2. In the sense of measure Supiot further elaborates the idea that a need to focus on the human shall be the essence of any system of evaluation of economic performance and explains that the total market indicators are not necessarily measuring the performance of the legal system. He suggests that the unit of measurement of any performance evaluation shall be related to advancement of social justice globally while attention shall be made to the local conditions of different countries when defining norms and human development indicators.

3. Free markets have liberated transnational enterprises from the national and local legal systems while the freedom of association and the right to strike are still imprisoned within national systems. This is creating a handicap in the traditional labour law system that is based on the three pillars of organization, action and negotiation. The unequal negotiation between local actors with limited reach of actions and the transnational companies is restricting the advancement of labour laws and again reducing humans to a figure and a resource in the total market. Until the ability of states to act is restored, the deficiency affecting social and labour rights will remain.

4. The mere existence of Corporate Social Responsibility codes of conduct is just a symptom of the total market in which burden of responsibility for action is vague, Supiot argues, however, that this burden is not as complex as claimed by neo-liberal. He cites the example of patent and intellectual propriety that total market succeeded in protecting and made possible the identification of the real responsible for production despite the complex value chain by enforcing laws that oblige companies to define where a product is produced. The same can be achieved in protecting social and fundamental labour rights by identifying responsibility along the chain, the only difference, according to the book, is that  social rights and human beings are not the aim of  ultra-liberalism, while trade and competition protection are.

5. Supiot considers that total market is promoting less solidarity for letting companies breach their duty of respecting workers dignity or the environment. He emphasizes that freedom of others shall not diminish the responsibility of each individual, that solidarity and dignity are legal principles from which rights and duties flow. Letting someone, be it physical or moral person, escape the duty of solidarity shall be considered a breach of human rights. Again, this lack of solidarity is a byproduct of putting legal systems in competition to protect total market values instead of protecting the individual.

Supiot's book is a call to revive the spirit of Philadelphia lost to the total market today.
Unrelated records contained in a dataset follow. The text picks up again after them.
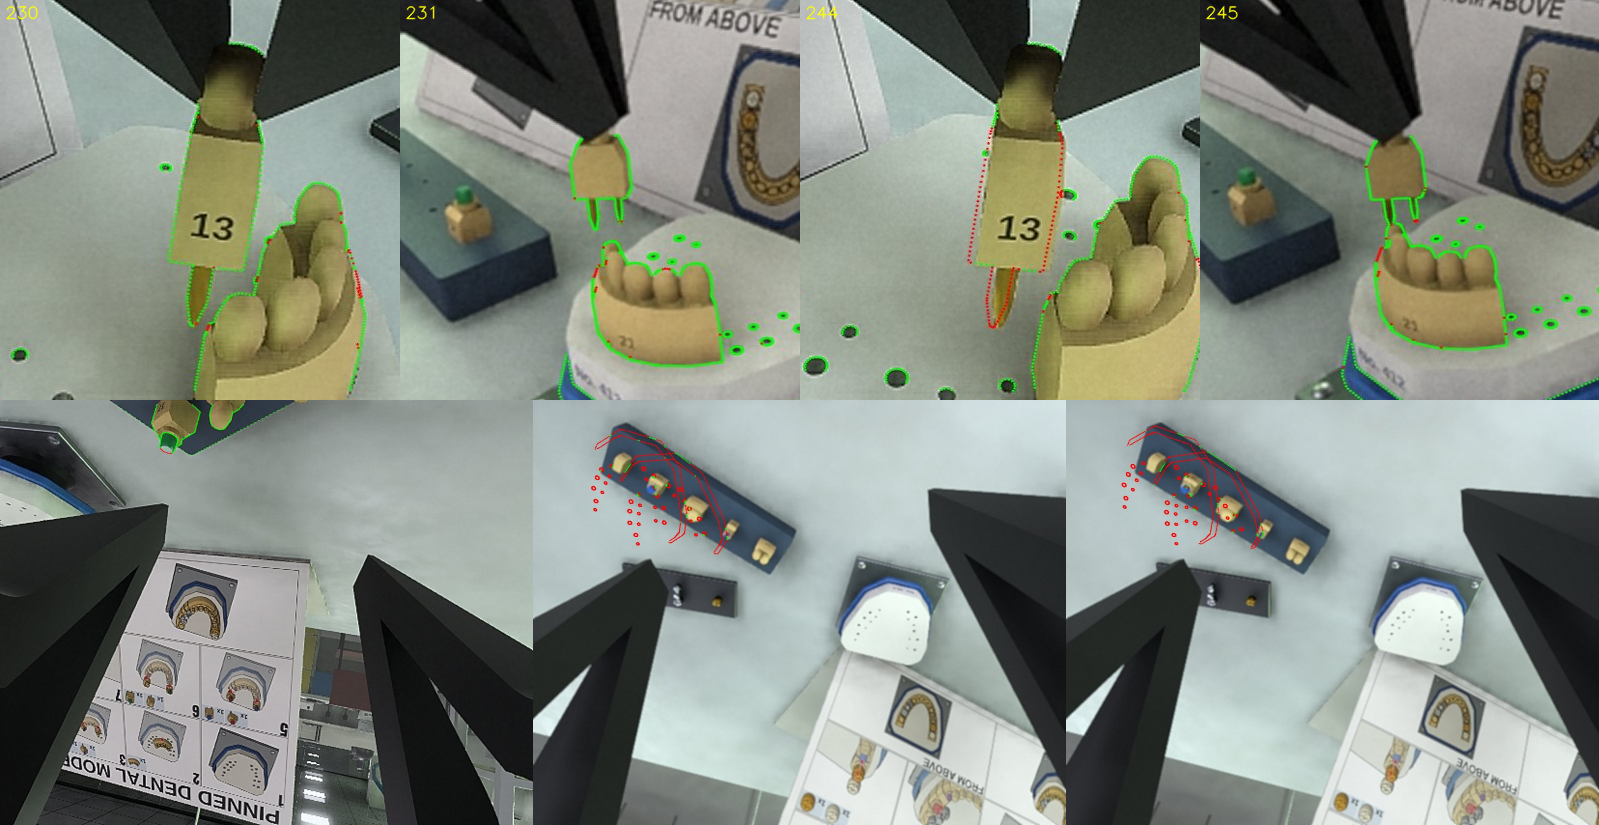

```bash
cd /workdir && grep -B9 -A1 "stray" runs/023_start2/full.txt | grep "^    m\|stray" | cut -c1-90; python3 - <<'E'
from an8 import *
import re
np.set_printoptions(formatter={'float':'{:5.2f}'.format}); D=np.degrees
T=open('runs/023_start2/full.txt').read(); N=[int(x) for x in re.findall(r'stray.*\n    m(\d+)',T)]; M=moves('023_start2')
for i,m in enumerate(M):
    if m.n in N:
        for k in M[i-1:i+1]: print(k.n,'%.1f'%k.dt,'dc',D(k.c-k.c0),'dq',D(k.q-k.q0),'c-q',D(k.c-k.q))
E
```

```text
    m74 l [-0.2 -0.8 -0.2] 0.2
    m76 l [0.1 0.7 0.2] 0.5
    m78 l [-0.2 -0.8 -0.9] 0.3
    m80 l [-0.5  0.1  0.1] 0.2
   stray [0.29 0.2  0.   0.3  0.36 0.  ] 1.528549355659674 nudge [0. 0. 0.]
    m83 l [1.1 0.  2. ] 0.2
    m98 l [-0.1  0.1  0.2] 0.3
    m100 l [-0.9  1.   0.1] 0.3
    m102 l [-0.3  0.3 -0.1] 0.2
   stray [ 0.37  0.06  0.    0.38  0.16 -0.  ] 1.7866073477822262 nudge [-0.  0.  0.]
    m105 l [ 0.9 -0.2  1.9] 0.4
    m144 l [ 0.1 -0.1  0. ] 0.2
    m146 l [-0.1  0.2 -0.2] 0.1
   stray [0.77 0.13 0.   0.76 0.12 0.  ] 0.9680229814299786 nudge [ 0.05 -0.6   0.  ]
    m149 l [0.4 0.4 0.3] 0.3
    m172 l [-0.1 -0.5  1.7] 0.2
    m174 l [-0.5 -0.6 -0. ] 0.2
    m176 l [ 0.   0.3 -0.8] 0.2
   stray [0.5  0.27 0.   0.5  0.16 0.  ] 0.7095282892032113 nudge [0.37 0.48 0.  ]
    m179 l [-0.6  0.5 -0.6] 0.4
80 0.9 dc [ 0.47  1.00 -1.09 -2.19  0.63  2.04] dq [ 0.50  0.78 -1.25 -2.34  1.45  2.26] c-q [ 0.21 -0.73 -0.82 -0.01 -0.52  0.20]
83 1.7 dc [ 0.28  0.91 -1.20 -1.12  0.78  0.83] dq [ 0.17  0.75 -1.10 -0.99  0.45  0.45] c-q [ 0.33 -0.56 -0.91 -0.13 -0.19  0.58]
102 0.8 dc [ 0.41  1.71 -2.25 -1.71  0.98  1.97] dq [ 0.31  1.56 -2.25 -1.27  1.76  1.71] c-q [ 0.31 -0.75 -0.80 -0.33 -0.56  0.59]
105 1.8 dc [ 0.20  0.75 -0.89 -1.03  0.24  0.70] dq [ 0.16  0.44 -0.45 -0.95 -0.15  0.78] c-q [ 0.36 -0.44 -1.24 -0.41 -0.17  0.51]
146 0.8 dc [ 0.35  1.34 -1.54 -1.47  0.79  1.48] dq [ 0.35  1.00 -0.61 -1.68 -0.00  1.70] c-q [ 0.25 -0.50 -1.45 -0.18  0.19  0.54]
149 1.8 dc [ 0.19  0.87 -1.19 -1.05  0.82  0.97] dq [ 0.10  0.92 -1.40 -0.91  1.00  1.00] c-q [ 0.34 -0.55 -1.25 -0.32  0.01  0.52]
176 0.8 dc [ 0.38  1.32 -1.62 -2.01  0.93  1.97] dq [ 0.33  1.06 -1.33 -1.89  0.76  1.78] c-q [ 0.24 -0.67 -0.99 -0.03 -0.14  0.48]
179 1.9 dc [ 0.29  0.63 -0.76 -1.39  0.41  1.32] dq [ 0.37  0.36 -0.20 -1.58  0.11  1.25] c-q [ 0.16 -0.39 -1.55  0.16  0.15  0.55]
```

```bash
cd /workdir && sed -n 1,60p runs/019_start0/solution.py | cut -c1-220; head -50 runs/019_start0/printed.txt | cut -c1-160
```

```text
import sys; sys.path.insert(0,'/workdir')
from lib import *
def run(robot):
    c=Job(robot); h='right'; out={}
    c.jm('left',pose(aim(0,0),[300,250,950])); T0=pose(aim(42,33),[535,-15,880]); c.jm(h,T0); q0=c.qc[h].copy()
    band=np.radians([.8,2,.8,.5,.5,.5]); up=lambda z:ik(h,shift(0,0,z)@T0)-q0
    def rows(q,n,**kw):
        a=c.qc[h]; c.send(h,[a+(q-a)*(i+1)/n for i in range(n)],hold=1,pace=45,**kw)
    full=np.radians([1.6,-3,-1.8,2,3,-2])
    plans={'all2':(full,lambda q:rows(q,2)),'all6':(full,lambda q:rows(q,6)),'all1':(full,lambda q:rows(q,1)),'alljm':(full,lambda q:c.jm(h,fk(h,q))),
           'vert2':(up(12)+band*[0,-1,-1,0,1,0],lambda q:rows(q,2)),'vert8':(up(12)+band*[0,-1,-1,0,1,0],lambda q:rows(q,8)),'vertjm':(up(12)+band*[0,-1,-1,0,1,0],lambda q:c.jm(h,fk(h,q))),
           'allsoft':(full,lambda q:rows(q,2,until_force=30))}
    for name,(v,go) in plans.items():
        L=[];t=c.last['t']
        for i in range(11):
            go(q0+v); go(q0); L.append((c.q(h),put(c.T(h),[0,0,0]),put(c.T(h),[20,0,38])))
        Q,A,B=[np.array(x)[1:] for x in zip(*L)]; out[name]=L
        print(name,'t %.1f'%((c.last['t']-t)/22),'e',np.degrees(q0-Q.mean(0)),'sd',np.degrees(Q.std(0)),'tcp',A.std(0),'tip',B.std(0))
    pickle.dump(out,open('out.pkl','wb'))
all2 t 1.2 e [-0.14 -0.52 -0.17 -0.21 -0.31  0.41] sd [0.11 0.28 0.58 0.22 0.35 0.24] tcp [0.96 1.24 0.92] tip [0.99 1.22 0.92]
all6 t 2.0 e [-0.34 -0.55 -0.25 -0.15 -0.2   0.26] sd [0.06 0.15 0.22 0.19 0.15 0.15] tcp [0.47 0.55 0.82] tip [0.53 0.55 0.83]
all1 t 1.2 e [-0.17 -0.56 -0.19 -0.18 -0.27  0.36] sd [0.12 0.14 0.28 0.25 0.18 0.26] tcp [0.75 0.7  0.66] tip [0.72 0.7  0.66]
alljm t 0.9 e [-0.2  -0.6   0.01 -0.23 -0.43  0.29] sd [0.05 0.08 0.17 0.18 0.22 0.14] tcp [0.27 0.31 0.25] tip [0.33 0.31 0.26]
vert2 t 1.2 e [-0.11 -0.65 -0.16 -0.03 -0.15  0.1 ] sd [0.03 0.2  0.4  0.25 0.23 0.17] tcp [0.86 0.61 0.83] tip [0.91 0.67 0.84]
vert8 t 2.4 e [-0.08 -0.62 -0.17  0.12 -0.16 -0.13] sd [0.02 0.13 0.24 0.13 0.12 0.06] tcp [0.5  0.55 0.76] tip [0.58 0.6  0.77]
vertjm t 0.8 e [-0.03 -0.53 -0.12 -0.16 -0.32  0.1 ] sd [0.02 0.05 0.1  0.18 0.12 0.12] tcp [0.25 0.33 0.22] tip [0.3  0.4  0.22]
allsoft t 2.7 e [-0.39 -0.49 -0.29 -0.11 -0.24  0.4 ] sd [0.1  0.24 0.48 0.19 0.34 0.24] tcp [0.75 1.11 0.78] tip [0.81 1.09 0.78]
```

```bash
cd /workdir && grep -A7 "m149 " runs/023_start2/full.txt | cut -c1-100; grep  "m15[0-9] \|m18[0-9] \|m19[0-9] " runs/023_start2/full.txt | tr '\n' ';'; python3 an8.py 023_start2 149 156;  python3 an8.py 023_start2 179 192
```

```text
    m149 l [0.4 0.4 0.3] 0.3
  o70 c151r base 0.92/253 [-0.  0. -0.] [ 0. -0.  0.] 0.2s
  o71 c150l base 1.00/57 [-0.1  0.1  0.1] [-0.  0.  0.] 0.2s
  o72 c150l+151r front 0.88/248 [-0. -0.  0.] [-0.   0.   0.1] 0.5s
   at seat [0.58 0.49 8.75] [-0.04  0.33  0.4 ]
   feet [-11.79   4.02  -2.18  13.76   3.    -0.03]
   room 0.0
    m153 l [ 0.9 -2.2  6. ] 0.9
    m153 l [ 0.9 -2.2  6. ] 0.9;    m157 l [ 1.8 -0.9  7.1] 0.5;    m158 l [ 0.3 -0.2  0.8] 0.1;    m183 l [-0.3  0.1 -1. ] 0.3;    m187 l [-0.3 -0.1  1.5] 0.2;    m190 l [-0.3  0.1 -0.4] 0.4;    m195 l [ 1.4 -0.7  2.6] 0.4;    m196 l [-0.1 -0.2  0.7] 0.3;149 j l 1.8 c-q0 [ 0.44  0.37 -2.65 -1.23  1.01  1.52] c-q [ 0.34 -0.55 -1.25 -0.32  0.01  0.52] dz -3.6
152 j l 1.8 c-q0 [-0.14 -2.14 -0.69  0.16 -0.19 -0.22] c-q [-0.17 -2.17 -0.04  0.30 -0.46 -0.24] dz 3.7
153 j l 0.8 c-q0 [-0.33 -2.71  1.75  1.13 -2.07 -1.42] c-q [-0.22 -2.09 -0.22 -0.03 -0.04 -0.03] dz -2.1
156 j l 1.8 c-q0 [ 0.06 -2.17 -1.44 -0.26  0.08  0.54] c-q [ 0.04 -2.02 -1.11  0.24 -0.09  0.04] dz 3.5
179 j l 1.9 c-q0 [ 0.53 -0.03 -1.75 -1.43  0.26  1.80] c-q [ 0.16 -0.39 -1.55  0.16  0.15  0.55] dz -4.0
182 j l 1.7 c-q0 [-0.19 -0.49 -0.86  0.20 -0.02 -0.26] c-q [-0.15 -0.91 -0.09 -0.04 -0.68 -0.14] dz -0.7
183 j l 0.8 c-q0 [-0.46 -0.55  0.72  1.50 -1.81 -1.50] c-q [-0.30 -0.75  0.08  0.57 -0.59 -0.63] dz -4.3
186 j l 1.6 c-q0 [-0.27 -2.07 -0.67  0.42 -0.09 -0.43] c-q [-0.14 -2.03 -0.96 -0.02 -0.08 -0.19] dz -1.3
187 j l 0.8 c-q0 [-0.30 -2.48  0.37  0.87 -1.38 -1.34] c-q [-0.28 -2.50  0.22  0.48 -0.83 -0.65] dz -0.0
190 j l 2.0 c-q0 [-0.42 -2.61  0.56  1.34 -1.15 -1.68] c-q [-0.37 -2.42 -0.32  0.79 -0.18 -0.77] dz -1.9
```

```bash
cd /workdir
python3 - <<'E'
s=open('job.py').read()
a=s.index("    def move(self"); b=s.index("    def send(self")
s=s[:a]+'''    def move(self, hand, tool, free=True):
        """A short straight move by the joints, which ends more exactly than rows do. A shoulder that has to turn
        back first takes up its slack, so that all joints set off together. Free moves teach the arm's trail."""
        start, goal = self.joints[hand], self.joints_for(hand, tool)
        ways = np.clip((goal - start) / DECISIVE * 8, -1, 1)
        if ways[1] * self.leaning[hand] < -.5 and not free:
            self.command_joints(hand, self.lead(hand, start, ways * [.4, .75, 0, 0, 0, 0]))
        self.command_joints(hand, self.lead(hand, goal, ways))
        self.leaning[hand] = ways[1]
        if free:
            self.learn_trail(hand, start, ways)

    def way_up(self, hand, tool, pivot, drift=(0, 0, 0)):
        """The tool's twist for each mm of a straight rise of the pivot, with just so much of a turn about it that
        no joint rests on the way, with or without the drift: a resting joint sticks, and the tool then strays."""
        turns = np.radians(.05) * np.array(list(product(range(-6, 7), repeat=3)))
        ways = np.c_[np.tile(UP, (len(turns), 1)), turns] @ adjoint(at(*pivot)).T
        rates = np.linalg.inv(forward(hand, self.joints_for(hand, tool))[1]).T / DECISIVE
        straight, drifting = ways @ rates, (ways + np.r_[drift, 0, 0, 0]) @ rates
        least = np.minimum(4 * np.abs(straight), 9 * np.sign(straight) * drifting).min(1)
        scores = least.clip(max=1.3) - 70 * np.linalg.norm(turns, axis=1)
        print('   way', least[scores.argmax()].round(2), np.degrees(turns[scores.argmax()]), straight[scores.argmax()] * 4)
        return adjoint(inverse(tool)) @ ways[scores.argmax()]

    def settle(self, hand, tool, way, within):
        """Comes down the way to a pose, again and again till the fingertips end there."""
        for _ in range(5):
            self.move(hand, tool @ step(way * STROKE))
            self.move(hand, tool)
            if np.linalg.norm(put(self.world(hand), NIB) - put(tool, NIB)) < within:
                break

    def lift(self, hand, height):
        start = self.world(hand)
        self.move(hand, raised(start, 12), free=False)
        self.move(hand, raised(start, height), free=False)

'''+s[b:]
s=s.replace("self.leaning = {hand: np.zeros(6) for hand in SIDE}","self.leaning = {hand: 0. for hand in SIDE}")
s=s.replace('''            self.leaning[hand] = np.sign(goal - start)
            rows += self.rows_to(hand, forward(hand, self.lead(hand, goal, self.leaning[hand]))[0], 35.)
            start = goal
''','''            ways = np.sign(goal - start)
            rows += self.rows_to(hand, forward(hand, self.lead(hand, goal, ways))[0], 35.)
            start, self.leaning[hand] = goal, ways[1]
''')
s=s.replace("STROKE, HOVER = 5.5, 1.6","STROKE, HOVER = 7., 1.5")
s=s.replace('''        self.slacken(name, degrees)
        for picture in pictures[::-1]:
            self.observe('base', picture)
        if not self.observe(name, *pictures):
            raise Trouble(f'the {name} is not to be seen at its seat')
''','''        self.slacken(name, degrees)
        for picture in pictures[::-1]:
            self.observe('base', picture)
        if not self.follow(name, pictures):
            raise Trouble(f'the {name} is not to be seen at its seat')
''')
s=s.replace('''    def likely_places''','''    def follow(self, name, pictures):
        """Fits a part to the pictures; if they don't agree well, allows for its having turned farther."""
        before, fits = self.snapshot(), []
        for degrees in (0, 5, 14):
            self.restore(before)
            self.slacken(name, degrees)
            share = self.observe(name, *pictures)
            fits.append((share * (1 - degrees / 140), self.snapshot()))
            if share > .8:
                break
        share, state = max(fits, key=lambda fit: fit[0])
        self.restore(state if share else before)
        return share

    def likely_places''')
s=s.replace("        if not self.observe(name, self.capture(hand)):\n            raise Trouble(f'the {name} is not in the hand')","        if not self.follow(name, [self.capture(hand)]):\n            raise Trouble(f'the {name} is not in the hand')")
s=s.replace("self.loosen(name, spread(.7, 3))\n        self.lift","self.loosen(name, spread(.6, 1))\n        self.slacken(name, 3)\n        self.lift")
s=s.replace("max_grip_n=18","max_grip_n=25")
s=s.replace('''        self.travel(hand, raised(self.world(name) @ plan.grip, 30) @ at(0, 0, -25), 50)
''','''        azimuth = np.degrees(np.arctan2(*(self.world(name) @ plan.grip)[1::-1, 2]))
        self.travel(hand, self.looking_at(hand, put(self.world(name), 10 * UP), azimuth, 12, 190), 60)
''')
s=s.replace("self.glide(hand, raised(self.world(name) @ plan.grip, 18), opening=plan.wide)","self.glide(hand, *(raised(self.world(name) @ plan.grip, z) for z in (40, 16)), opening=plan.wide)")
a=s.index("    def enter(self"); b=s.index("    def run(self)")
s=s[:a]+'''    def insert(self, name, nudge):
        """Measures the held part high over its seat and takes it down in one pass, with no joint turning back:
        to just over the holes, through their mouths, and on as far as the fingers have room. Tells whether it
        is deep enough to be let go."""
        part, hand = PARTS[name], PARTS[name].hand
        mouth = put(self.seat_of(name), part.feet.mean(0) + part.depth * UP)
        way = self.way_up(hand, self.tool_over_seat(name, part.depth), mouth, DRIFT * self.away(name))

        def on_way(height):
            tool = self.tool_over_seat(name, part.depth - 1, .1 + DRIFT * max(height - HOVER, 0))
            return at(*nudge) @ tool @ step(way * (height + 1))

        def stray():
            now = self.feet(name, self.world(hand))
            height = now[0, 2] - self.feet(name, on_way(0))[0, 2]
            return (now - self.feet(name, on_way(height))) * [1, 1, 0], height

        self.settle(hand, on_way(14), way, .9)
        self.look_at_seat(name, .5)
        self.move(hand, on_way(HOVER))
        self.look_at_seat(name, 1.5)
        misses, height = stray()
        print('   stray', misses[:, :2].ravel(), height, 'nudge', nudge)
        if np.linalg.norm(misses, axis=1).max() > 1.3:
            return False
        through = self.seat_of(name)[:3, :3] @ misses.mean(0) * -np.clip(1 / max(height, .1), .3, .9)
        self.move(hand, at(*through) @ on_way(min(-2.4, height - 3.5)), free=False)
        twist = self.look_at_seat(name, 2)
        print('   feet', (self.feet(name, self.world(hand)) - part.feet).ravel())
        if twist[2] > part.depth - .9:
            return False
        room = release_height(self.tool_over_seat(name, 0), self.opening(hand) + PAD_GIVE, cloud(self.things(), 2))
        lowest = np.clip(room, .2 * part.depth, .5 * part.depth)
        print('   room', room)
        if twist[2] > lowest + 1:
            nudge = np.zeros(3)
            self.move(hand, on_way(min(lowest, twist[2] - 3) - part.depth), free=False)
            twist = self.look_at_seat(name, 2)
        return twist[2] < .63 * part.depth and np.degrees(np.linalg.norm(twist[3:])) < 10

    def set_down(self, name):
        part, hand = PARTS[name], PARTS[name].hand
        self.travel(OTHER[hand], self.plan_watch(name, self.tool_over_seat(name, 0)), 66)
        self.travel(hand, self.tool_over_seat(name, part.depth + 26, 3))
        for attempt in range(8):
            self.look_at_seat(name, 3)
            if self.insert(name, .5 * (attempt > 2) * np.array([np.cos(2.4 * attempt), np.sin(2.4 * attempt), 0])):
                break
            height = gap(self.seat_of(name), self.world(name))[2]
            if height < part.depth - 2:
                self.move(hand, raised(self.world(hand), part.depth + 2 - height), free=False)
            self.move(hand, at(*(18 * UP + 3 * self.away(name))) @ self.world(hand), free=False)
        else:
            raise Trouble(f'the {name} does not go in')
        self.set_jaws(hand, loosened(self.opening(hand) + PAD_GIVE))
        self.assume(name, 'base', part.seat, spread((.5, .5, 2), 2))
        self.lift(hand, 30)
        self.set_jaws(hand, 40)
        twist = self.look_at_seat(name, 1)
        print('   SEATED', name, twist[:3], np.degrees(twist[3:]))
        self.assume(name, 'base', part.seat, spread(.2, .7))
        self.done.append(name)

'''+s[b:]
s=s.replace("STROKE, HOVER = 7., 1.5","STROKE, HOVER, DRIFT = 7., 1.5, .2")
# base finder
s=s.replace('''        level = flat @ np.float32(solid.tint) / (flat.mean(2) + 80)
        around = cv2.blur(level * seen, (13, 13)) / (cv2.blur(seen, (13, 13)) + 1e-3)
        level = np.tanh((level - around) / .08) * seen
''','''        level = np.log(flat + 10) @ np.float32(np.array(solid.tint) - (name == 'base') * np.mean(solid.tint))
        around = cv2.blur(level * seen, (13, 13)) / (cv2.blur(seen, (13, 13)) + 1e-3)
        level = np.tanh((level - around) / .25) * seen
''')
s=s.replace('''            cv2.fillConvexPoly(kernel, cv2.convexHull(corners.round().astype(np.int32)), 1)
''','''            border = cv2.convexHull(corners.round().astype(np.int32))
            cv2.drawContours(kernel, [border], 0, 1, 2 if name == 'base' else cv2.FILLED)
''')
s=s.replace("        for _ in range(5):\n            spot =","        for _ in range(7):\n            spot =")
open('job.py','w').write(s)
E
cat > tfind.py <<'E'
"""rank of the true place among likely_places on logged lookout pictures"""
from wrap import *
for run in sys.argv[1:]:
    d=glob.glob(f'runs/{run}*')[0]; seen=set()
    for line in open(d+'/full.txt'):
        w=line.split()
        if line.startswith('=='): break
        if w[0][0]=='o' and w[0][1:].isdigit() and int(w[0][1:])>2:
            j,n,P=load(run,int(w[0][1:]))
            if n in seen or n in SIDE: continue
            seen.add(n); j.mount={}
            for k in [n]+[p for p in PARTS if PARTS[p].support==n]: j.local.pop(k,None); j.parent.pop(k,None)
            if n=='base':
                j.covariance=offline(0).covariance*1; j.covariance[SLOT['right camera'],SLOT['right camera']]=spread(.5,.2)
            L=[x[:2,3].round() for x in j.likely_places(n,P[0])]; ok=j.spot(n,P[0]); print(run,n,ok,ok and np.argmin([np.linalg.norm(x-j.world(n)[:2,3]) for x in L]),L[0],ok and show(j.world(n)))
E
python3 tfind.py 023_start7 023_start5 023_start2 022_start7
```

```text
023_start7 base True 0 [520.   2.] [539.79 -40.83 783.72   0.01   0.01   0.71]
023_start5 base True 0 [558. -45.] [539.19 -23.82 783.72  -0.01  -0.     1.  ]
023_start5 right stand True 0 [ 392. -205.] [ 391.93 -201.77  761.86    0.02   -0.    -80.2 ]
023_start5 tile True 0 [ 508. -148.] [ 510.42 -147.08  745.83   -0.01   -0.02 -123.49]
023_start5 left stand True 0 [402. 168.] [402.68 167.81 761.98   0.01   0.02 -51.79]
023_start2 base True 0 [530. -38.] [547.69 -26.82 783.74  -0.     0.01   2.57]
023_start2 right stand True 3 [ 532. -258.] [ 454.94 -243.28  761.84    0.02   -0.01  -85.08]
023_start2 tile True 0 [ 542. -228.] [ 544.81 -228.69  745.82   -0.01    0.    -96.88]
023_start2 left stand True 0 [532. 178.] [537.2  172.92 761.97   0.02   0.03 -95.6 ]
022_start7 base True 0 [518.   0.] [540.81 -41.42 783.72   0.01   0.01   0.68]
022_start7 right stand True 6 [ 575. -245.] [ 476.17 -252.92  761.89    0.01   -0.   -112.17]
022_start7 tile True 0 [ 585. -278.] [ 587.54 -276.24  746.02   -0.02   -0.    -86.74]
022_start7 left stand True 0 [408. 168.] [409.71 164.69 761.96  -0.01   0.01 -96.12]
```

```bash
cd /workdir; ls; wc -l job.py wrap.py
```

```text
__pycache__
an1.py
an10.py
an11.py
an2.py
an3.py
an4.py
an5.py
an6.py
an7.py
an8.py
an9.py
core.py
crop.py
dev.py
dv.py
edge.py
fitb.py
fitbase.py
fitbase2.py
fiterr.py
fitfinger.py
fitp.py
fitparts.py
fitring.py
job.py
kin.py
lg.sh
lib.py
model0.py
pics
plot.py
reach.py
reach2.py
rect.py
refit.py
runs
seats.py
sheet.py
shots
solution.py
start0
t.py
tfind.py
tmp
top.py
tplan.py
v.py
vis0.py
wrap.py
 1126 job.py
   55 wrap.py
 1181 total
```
The first step is to rearrange the means and the goals and giving social rights and social justice their central place in the national and international legal systems. This in turn shall give the legal systems their vigor instead of being tools competing on how best to serve financial markets and ultra-liberal indicators.


[i]     Text of the declaration can be found at http://www.ilocarib.org.tt/projects/cariblex/conventions_23.shtml last visited on June 9th 2014
[ii]    President Franklin Roosevelt state of the union speech of 1941: the four freedoms are freedom of speech, freedom of worship, freedom from want and freedom from fear
[iii]   Text of the declaration at http://www.un.org/en/documents/udhr/ last visited on June 9th 2014
[iv]   Supiot 2010 "Dans un monde géré comme un ensable de ressources quantifiable, l’égalité ne peut en effet être pensée autrement que comme une indifférenciation, et la différence comme une discrimination."